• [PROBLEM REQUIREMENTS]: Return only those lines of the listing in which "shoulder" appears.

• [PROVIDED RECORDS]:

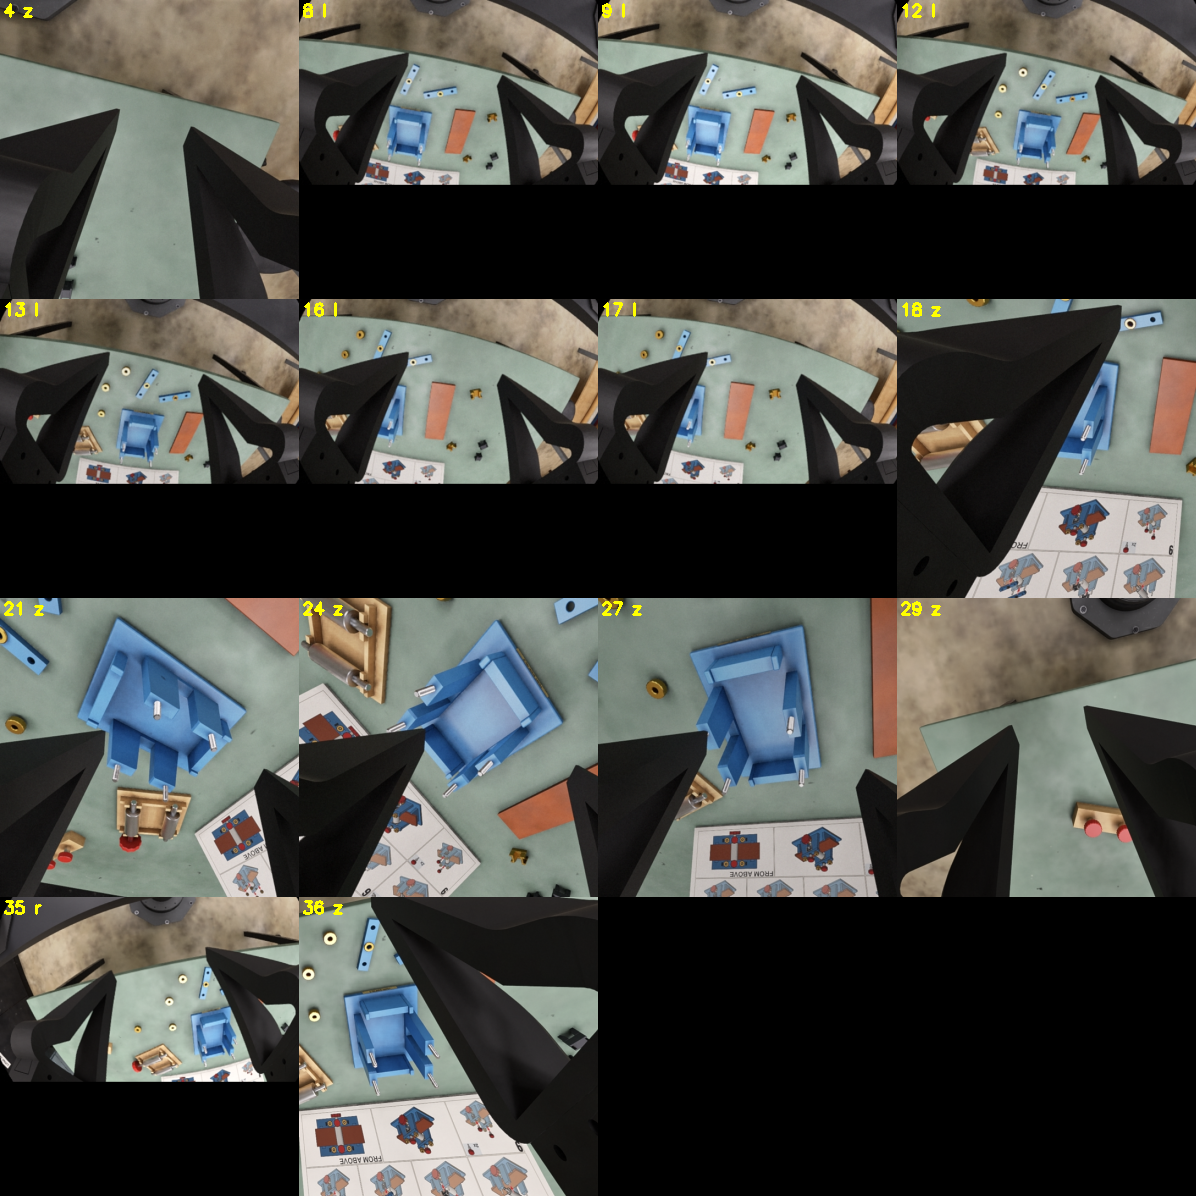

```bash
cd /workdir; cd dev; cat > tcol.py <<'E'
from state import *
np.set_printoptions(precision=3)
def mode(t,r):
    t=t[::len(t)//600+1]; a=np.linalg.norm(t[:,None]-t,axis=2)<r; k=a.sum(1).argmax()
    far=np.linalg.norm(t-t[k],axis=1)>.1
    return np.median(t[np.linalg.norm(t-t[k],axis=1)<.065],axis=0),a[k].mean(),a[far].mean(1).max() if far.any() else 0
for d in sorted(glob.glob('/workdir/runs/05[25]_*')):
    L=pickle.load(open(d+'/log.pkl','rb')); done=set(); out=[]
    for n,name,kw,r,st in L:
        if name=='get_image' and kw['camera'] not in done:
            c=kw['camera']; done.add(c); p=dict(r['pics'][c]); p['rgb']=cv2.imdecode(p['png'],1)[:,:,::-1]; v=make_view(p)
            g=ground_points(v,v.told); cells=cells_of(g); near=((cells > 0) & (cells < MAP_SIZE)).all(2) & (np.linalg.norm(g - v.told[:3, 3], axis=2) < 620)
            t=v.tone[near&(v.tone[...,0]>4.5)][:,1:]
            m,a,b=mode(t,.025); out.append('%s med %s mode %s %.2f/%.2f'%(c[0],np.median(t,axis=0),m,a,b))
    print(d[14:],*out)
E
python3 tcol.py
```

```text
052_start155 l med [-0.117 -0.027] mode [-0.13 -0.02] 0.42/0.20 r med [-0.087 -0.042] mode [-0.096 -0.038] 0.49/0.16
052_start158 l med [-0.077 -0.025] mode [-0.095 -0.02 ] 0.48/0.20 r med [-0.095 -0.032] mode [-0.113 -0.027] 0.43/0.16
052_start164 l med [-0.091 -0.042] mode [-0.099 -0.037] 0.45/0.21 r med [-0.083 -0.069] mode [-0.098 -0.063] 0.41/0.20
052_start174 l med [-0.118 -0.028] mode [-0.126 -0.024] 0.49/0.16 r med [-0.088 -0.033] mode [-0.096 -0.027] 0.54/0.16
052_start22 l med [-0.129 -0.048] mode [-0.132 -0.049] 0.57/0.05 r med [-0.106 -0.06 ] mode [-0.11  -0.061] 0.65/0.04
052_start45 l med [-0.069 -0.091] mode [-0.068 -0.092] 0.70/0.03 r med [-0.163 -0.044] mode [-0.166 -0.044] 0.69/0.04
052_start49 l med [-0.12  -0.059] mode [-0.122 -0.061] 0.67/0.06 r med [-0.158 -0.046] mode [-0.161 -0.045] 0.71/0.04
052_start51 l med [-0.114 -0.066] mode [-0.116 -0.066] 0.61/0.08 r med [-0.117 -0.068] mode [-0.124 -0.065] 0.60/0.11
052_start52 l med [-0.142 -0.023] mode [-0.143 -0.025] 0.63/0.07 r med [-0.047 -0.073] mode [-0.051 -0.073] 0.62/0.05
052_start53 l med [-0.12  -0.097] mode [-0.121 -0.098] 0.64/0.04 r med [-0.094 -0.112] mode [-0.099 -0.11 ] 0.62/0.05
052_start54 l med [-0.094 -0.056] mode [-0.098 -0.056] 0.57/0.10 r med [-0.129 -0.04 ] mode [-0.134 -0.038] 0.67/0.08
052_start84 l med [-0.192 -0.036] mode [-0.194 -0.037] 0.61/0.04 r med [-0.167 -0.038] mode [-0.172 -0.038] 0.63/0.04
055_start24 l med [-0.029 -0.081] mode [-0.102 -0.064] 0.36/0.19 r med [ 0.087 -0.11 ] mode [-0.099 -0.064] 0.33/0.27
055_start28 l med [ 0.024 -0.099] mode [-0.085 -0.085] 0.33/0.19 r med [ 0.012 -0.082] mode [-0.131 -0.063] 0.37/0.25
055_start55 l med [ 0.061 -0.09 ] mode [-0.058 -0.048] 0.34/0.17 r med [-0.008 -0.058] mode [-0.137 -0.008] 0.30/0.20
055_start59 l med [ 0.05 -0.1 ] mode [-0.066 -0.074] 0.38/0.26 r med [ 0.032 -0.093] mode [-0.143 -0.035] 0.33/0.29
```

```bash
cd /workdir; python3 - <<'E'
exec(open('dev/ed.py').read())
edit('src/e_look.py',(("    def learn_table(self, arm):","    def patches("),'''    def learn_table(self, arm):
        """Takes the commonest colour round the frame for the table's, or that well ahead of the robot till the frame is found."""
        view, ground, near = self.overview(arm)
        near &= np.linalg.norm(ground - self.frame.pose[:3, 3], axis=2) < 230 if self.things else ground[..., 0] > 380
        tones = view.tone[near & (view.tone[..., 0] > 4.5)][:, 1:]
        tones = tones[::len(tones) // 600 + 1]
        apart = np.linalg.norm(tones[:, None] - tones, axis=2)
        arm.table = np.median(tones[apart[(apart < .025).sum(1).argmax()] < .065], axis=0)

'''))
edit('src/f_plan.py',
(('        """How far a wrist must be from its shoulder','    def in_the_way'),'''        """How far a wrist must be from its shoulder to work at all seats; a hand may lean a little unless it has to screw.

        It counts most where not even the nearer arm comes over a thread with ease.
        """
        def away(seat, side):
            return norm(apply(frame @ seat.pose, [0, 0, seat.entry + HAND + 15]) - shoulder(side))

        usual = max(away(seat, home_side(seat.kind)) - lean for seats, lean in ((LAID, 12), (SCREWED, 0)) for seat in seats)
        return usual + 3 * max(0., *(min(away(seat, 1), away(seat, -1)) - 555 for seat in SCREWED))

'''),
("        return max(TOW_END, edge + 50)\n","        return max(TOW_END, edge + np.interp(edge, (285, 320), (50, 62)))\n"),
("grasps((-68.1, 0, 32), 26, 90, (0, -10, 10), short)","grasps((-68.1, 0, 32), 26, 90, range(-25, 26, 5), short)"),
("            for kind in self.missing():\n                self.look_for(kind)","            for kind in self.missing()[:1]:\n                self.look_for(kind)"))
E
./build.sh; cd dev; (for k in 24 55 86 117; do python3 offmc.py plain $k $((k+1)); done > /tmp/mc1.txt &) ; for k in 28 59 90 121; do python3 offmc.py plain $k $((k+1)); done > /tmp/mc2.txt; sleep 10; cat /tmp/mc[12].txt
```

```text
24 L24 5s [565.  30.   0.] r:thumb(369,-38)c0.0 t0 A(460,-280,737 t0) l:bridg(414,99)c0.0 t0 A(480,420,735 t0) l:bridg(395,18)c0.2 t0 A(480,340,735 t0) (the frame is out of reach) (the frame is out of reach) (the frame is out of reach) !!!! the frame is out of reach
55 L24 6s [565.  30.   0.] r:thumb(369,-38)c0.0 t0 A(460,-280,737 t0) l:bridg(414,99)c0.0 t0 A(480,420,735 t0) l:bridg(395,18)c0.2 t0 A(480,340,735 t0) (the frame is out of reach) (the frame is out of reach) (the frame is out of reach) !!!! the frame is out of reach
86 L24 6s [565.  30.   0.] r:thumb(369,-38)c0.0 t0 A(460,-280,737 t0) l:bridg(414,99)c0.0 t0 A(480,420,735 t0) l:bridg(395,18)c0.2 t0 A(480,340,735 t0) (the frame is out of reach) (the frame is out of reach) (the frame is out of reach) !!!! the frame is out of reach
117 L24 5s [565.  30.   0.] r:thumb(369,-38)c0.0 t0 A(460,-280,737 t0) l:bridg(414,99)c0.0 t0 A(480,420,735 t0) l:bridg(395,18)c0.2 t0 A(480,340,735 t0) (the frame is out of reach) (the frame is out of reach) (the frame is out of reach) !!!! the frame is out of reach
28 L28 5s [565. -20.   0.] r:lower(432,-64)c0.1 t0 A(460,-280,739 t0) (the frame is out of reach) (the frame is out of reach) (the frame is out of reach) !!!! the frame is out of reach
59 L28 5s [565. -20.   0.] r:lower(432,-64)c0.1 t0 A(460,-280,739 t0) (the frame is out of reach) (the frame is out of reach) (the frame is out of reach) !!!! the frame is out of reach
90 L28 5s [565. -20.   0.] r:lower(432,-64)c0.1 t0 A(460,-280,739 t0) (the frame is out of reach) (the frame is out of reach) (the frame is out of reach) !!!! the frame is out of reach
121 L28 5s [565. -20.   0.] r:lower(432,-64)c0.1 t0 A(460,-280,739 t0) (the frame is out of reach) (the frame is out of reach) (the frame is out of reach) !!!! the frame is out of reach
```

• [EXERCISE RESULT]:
(('        """How far a wrist must be from its shoulder','    def in_the_way'),'''        """How far a wrist must be from its shoulder to work at all seats; a hand may lean a little unless it has to screw.
            return norm(apply(frame @ seat.pose, [0, 0, seat.entry + HAND + 15]) - shoulder(side))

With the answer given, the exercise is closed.